Home News NewsBrands Ireland Launches Press Pass Initiative

NewsBrands Ireland Launches Press Pass Initiative

NewsBrands Ireland Launches Press Pass Initiative

NewsBrands Ireland has launched the seventh year of Press Pass, its news literacy and student journalism Transition Year programme. Over 80,000 students have benefited from the free schools programme so far and interested schools are being invited to register for this year’s Press Pass at www.presspass.ie

With the full support of the Department of Education, Press Pass seeks to improve news literacy and critical thinking skills while helping students to develop a deeper understanding of news media and how it communicates about the world around them.

Through Press Pass, students become familiar with a variety of language types (information, argument, narration, persuasion) that they will encounter during the Leaving Certificate English programme. Students also learn to analyse content and are asked to think and form opinions about important social issues.

Participating schools receive free newspapers, a Teacher’s Lesson Plan and a specially created student workbook. Students are encouraged to engage with the newspapers in the classroom, to analyse them and then to create their own original journalism, the best of which is entered into a national competition. Categories include: News, Features, Opinion, Sport, and Photojournalism. This year also sees the addition of two new categories – the ‘School Newspaper Competition’ and the ‘News Literacy Student Challenge’.

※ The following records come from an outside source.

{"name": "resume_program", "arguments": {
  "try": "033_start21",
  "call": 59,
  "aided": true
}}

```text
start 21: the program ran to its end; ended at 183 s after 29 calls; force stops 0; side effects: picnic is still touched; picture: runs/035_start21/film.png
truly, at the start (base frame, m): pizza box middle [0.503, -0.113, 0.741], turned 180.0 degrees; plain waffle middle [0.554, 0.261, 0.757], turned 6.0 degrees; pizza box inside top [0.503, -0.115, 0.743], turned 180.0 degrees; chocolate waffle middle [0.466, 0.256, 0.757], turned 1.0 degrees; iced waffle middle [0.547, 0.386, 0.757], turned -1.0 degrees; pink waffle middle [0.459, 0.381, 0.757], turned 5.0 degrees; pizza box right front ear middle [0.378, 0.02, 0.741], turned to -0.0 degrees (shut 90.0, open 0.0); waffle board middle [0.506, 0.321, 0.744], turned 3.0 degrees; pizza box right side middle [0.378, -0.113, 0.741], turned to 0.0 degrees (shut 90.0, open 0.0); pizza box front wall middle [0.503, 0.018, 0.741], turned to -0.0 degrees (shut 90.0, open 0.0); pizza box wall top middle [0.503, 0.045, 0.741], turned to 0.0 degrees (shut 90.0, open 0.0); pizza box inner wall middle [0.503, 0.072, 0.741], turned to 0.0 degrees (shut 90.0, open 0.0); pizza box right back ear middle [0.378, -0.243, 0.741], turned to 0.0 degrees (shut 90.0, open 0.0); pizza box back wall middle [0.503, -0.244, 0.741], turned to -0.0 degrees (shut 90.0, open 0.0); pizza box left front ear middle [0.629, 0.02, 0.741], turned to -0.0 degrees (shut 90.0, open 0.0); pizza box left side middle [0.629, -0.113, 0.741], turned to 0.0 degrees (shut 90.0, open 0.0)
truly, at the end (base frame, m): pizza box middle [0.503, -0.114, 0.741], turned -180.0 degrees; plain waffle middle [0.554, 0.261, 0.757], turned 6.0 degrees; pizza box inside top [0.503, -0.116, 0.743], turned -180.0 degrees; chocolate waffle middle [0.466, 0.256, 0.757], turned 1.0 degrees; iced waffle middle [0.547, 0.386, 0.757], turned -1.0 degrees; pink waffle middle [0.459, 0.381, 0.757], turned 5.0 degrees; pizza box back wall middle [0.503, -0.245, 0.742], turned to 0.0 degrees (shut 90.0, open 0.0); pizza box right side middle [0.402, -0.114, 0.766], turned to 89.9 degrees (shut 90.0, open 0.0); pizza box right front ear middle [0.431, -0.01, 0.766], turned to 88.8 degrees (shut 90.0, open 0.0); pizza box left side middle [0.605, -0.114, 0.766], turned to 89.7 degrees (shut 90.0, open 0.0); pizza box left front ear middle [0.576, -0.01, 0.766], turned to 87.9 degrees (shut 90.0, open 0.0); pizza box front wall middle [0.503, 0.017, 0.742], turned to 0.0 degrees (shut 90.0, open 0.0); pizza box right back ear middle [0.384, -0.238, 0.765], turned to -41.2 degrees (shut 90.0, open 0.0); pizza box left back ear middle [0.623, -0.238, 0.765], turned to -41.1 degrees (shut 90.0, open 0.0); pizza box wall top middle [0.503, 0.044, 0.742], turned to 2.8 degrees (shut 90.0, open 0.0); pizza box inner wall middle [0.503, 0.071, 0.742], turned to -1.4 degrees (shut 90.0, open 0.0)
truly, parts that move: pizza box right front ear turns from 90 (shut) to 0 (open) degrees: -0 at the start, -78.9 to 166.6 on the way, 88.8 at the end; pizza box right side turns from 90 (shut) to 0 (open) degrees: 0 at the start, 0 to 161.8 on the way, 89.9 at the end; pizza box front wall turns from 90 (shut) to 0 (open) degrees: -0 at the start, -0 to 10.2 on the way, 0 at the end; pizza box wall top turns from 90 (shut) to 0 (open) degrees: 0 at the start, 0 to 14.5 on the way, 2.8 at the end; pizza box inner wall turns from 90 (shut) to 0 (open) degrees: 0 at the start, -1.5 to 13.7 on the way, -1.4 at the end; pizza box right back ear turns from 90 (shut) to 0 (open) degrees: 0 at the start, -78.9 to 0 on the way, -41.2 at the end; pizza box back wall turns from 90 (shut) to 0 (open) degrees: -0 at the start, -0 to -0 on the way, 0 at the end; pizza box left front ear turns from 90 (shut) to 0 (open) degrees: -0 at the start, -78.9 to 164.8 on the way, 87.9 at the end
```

The ‘School Newspaper Competition’ will allow the whole class to take part in this fun and educational project which will give students a hands-on experience of the news publishing process. Teachers can take the role of Editor-in-Chief and assign roles to students such as researchers, writers, photographers, videographers, sub editors, reporters, and designers. Further category details can be read here

Press Pass gives students the opportunity to gain a greater understanding of the media, how it works and who to trust by learning to do journalism themselves. If a student knows how good journalism is made, then they are better equipped to interrogate the information that bombards them daily. The ‘News Literacy Student Challenge’ invites students, either individually or as a class, to teach their newly acquired news literacy skills to junior students or an older relative.  Research has found that the best way to understand a concept is to explain it to someone else. In what scientists have dubbed “the protégé effect”, students enlisted to tutor others, work harder to understand the material, recall it more accurately and apply it more effectively.

The chairman of the Press Pass programme  is former Irish Times journalist and  Professor Emeritus at the School of Media, DIT, Michael Foley.